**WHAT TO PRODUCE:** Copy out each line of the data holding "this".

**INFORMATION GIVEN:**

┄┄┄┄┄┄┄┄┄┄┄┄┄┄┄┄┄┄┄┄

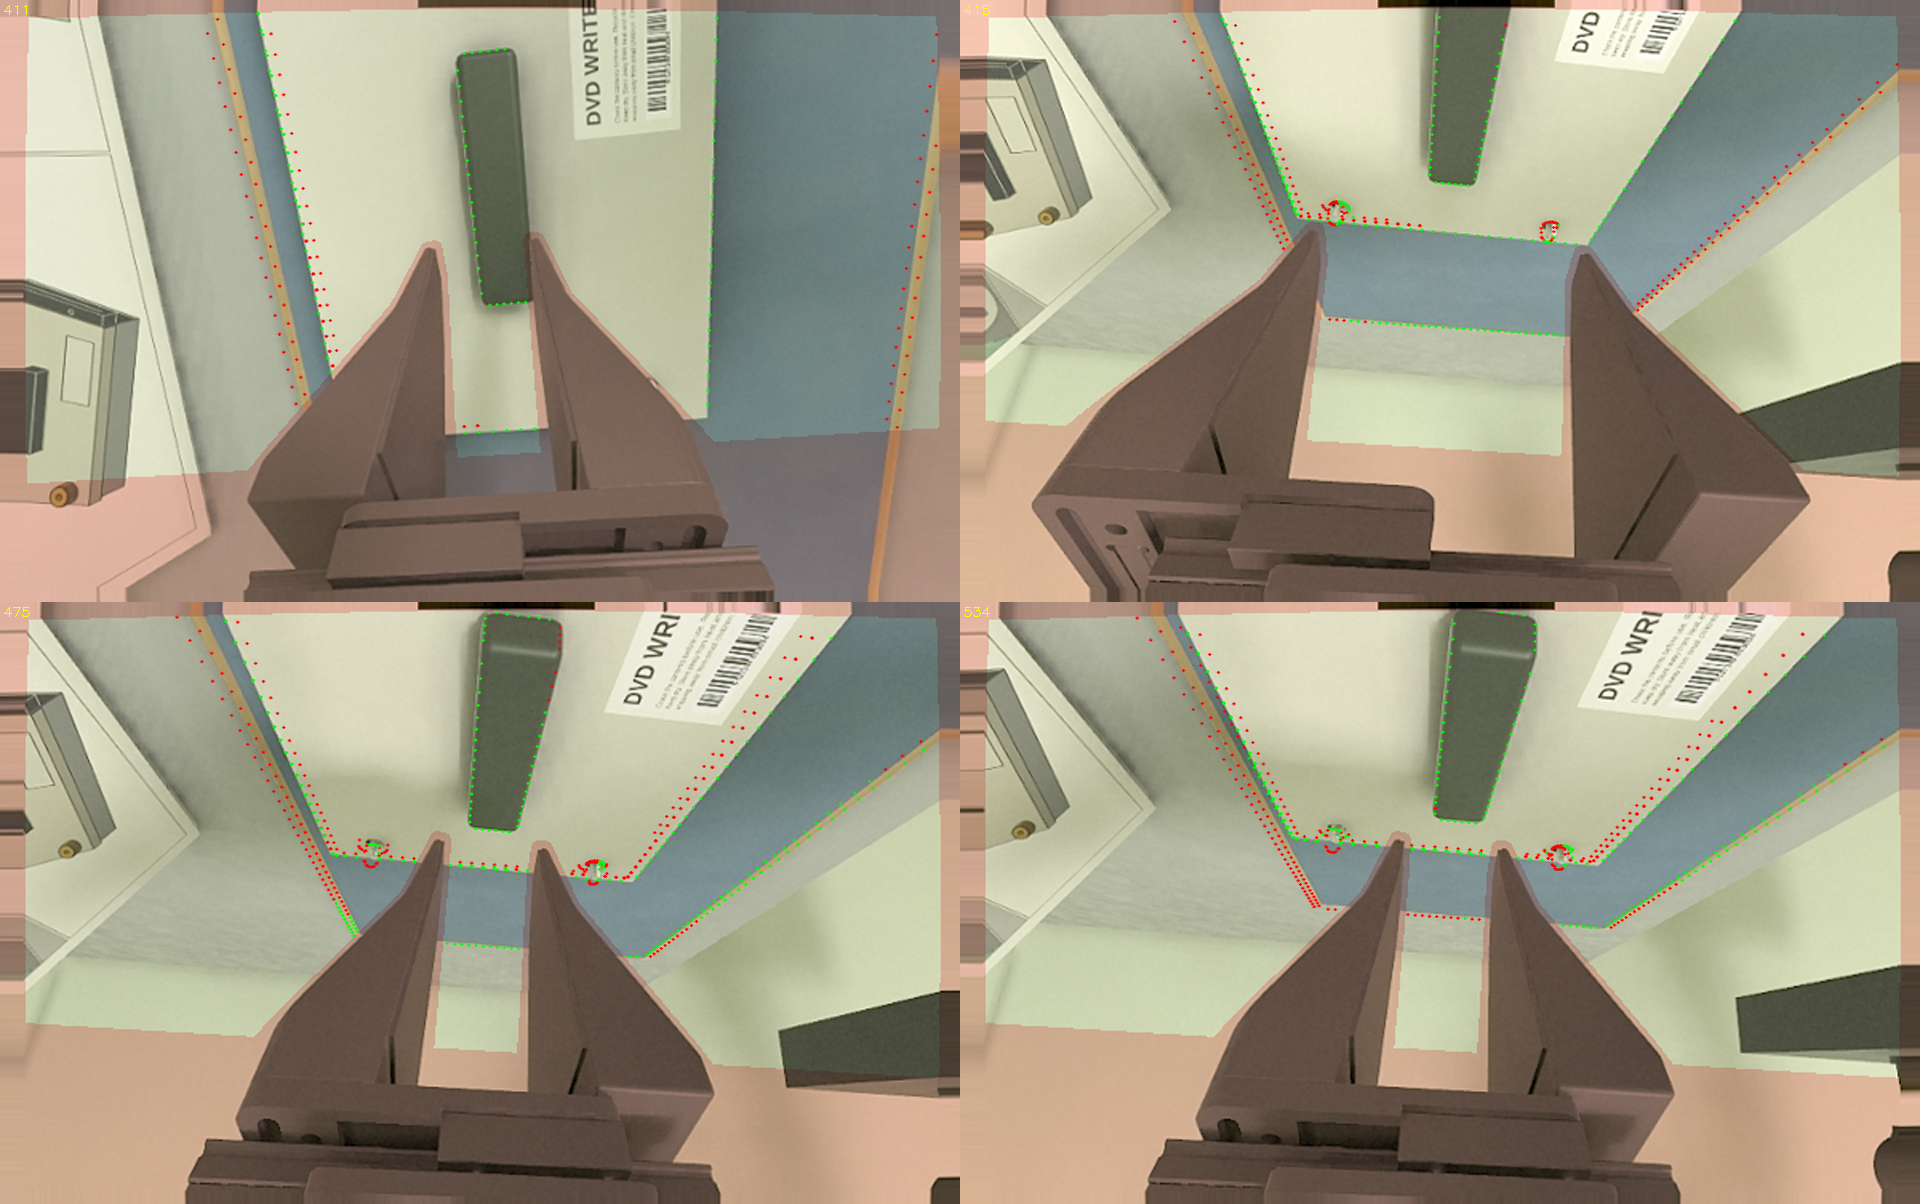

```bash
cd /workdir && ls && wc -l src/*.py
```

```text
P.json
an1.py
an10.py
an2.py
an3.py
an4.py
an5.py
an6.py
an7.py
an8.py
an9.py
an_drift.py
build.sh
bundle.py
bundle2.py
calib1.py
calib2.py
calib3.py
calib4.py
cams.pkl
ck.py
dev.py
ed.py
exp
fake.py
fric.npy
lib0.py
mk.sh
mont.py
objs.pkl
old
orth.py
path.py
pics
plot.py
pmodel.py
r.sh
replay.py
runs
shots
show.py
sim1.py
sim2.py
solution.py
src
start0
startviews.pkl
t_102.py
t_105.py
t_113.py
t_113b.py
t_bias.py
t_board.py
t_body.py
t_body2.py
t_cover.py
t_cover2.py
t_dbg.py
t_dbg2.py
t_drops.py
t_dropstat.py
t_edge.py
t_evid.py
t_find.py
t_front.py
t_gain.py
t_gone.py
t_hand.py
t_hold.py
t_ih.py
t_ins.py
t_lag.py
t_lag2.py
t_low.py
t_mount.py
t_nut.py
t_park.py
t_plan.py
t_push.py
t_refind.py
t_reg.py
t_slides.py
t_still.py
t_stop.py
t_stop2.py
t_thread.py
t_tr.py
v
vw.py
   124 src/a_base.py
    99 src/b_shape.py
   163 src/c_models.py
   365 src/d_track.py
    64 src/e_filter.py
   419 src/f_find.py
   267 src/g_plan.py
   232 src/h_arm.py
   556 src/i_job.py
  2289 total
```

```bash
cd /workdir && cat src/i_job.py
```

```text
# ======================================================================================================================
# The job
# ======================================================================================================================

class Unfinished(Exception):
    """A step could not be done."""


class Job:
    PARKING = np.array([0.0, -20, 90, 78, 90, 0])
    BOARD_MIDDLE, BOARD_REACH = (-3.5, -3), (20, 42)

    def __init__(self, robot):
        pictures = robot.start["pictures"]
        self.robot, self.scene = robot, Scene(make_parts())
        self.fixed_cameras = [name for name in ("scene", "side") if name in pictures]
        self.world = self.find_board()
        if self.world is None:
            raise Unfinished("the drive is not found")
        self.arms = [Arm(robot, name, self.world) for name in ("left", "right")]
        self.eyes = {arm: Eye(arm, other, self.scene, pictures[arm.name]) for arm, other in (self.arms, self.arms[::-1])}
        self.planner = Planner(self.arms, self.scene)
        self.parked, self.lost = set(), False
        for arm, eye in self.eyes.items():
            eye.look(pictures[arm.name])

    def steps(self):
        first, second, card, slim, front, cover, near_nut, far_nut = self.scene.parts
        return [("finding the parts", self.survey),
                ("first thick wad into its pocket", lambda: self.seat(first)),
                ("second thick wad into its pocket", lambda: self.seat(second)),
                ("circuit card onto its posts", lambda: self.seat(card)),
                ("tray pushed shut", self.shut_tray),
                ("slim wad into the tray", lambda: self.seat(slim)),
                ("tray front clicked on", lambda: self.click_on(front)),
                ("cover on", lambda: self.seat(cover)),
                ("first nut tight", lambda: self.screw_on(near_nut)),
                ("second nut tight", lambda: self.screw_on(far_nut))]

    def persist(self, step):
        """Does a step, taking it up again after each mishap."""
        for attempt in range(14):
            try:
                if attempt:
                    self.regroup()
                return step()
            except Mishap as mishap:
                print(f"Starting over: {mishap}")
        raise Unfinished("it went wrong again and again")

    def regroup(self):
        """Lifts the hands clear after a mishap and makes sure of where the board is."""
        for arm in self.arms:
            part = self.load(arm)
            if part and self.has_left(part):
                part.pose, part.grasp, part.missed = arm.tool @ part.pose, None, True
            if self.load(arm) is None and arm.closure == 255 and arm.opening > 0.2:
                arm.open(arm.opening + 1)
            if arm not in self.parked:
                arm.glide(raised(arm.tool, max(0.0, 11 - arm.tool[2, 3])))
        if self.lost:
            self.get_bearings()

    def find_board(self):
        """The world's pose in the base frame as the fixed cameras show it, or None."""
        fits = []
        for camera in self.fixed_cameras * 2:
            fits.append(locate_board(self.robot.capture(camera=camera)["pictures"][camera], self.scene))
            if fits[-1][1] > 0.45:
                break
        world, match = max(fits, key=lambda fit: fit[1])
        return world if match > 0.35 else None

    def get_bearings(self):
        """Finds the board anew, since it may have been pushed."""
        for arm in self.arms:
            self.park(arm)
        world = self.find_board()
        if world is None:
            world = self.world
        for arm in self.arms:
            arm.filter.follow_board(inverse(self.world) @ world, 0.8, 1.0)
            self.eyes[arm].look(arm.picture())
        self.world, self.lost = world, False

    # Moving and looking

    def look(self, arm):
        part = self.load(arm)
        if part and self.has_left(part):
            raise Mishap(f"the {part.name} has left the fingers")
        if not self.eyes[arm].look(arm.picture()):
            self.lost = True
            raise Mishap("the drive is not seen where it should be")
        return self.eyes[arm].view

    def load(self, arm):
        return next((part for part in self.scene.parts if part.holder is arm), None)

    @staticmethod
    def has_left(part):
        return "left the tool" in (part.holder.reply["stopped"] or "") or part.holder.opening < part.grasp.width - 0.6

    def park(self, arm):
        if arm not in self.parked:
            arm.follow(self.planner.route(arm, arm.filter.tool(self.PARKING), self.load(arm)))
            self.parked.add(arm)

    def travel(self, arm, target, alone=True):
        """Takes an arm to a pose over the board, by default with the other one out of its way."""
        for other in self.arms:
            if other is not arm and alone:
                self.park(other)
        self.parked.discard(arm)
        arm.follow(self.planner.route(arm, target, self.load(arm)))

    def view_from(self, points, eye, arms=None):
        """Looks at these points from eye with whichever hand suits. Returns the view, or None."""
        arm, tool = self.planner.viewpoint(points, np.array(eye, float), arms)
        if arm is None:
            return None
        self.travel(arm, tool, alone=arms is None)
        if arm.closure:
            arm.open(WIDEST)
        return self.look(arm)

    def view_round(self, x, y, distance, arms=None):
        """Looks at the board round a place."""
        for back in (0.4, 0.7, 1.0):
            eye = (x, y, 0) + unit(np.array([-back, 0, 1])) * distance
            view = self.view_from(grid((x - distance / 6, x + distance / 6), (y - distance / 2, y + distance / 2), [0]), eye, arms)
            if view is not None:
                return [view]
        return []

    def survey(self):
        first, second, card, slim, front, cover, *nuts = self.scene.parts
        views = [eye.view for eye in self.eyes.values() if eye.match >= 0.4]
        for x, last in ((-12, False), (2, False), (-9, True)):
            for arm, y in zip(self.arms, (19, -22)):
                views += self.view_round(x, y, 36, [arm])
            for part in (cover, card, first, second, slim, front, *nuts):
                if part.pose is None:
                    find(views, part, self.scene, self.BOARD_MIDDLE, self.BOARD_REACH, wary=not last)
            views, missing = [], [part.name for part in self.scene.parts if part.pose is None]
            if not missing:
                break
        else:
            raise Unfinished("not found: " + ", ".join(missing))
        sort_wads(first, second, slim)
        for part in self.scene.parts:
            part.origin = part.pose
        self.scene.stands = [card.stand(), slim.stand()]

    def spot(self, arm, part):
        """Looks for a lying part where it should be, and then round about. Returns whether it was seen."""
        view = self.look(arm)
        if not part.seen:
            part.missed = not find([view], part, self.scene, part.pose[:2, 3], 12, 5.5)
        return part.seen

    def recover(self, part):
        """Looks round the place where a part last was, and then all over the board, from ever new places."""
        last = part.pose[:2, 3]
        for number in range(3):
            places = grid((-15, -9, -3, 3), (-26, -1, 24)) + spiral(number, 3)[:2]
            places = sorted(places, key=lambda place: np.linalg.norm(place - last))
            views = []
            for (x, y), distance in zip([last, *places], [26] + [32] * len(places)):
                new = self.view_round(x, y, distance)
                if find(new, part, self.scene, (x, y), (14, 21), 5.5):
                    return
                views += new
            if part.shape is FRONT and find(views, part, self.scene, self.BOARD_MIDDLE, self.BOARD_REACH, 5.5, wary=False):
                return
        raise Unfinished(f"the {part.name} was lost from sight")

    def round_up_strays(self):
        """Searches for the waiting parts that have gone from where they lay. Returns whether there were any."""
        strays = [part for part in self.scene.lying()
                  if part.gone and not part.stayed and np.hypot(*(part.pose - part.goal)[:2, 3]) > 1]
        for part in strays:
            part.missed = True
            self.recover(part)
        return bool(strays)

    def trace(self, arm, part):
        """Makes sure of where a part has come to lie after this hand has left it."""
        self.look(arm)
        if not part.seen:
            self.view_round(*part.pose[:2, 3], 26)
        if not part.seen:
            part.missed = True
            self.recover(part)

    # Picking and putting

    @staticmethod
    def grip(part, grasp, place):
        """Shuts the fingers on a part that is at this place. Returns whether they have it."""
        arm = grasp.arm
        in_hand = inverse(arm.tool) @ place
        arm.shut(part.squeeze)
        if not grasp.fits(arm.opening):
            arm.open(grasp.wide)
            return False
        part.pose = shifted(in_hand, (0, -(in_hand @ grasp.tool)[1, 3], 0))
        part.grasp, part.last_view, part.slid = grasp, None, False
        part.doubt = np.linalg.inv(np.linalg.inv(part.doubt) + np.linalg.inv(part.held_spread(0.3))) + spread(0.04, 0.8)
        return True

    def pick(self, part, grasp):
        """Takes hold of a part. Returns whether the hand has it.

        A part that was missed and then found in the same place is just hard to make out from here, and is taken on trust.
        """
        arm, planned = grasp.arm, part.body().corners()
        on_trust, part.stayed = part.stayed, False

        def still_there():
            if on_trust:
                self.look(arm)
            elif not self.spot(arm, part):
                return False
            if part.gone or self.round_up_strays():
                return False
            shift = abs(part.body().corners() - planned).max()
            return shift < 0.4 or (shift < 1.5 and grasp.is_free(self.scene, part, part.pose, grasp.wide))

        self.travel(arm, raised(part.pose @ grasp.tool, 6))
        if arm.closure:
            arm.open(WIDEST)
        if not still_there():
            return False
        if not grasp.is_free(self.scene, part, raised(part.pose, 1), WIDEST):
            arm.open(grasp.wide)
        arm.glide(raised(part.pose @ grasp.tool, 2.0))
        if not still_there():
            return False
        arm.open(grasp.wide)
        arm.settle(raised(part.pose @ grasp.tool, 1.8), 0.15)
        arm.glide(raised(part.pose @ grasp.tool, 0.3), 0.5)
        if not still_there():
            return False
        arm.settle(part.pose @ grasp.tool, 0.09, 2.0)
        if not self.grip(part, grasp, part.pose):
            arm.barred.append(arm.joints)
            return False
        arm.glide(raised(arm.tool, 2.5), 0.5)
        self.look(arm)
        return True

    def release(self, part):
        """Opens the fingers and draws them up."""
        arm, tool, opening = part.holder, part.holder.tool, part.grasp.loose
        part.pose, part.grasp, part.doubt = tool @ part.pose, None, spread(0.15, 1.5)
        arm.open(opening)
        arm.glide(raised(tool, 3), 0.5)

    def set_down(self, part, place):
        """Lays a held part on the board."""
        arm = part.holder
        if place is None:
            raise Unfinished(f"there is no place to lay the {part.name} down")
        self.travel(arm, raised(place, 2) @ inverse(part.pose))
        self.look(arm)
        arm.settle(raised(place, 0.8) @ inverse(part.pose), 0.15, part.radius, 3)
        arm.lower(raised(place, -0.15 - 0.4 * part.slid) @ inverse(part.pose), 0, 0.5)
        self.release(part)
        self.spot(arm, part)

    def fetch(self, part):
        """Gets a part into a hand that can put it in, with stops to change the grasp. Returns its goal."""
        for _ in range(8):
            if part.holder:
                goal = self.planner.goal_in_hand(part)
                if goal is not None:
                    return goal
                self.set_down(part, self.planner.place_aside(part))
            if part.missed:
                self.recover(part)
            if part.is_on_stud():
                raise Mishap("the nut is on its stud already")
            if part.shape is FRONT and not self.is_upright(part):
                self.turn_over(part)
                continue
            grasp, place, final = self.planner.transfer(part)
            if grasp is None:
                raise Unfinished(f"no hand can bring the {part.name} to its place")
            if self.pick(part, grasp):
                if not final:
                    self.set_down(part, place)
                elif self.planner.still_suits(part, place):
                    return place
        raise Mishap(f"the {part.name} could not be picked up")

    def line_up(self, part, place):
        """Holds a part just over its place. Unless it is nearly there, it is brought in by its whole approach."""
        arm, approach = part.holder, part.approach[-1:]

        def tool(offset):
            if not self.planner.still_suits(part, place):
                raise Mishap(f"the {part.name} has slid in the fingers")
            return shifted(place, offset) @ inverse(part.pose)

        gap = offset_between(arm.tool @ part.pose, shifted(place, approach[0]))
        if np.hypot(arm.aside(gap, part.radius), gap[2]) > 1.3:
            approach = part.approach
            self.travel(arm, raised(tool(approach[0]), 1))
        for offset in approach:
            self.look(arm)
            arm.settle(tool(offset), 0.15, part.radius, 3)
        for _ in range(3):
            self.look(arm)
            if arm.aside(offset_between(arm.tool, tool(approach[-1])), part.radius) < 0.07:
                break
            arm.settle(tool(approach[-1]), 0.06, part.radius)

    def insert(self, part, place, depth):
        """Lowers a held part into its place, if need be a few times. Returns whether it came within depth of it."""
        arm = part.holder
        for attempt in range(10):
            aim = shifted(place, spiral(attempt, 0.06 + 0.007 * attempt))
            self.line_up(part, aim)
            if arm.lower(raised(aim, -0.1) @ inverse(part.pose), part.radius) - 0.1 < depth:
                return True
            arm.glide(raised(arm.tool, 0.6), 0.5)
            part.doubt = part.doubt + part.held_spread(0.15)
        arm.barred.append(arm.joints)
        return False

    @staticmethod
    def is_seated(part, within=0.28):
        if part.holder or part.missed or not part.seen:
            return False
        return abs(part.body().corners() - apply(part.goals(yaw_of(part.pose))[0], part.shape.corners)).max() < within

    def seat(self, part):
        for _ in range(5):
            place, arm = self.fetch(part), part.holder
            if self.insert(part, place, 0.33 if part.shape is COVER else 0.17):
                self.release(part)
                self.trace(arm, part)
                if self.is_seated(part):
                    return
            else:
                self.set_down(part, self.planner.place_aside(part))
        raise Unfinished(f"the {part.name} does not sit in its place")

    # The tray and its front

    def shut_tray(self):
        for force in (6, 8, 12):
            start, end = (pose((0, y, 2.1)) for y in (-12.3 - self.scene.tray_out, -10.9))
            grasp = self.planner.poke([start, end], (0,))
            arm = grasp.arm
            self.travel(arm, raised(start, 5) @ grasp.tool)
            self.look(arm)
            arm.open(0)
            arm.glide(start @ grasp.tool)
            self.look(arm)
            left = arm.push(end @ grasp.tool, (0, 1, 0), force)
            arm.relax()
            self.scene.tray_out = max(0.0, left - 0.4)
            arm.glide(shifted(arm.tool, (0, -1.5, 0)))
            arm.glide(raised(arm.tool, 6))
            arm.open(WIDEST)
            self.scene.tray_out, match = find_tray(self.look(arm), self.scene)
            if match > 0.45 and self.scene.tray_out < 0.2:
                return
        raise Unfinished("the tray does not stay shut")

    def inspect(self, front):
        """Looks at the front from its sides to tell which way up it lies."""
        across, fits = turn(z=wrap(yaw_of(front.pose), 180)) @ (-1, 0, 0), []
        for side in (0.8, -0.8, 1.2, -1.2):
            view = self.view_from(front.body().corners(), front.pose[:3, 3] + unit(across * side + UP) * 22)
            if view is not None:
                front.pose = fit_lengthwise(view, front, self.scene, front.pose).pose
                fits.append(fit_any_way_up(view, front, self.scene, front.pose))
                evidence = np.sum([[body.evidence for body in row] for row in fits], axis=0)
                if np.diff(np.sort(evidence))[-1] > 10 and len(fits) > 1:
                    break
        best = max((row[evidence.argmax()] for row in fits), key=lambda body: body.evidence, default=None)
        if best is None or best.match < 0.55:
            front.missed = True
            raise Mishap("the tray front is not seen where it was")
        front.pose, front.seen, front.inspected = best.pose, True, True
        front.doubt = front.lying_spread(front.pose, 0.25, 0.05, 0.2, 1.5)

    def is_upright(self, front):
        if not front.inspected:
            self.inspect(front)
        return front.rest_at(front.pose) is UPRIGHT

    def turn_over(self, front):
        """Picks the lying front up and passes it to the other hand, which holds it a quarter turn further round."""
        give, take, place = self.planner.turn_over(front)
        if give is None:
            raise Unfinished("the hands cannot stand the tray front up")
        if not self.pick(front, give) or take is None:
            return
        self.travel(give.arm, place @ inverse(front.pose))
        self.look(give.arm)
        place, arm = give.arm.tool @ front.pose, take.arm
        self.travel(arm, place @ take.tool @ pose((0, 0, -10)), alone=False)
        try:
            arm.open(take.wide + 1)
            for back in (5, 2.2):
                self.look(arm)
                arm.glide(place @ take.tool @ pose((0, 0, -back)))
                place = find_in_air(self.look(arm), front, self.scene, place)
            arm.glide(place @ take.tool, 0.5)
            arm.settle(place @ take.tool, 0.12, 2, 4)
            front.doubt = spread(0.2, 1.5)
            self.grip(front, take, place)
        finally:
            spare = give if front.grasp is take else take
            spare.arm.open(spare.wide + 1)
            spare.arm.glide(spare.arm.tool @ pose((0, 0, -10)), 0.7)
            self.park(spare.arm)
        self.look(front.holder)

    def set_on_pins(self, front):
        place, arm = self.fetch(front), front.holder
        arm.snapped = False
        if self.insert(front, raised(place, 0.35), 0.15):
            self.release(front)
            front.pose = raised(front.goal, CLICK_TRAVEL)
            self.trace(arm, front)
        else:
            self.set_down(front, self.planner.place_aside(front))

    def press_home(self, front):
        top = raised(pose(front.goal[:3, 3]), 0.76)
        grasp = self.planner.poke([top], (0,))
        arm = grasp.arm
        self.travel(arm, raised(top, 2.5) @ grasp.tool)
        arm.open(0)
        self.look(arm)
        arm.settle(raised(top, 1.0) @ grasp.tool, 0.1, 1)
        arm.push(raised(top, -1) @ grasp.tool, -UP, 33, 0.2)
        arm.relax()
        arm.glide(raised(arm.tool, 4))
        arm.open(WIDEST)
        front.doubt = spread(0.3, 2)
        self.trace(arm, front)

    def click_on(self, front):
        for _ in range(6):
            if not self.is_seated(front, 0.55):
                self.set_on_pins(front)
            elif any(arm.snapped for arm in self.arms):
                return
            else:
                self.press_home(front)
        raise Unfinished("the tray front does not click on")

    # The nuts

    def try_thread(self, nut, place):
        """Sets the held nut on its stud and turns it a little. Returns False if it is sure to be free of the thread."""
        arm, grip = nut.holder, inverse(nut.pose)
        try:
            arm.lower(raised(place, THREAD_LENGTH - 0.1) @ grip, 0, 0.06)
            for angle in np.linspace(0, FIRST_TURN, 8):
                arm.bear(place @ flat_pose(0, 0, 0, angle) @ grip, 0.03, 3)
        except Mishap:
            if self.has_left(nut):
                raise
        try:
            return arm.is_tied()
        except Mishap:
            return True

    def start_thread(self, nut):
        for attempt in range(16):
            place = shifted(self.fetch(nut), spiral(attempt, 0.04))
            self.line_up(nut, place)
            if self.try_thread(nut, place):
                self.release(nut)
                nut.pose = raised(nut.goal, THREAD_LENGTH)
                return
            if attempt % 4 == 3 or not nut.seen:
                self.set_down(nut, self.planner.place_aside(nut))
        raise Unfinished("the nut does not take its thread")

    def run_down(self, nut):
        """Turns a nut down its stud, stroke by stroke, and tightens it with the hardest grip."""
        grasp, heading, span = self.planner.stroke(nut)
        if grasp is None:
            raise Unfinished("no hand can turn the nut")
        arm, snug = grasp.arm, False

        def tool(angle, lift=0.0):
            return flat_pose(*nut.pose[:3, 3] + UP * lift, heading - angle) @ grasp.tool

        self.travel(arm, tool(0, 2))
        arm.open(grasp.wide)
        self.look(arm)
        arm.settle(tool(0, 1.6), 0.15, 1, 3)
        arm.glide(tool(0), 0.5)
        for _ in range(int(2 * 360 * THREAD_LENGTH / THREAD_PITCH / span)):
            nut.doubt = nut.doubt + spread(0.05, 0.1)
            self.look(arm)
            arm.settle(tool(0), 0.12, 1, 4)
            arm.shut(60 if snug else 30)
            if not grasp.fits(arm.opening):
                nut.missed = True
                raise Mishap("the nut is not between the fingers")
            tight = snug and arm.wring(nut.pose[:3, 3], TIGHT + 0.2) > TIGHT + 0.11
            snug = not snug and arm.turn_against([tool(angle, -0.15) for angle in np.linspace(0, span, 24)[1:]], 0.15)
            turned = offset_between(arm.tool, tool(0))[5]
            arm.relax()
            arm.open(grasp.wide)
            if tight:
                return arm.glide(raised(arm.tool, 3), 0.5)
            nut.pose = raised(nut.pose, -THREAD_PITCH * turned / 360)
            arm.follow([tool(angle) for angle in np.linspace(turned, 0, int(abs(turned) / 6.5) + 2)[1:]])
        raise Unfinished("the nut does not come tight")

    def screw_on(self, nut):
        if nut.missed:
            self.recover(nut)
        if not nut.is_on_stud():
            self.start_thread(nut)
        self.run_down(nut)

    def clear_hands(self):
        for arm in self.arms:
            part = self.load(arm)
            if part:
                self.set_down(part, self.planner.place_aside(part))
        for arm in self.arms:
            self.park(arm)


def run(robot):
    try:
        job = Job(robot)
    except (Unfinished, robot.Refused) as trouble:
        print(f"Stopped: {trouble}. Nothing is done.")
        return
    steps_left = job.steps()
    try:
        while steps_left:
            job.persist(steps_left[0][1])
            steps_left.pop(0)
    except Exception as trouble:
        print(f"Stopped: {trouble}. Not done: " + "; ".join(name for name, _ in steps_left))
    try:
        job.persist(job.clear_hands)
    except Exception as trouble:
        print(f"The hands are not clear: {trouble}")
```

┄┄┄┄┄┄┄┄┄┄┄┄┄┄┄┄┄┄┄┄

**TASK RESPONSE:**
        """Makes sure of where a part has come to lie after this hand has left it."""
        """Shuts the fingers on a part that is at this place. Returns whether they have it."""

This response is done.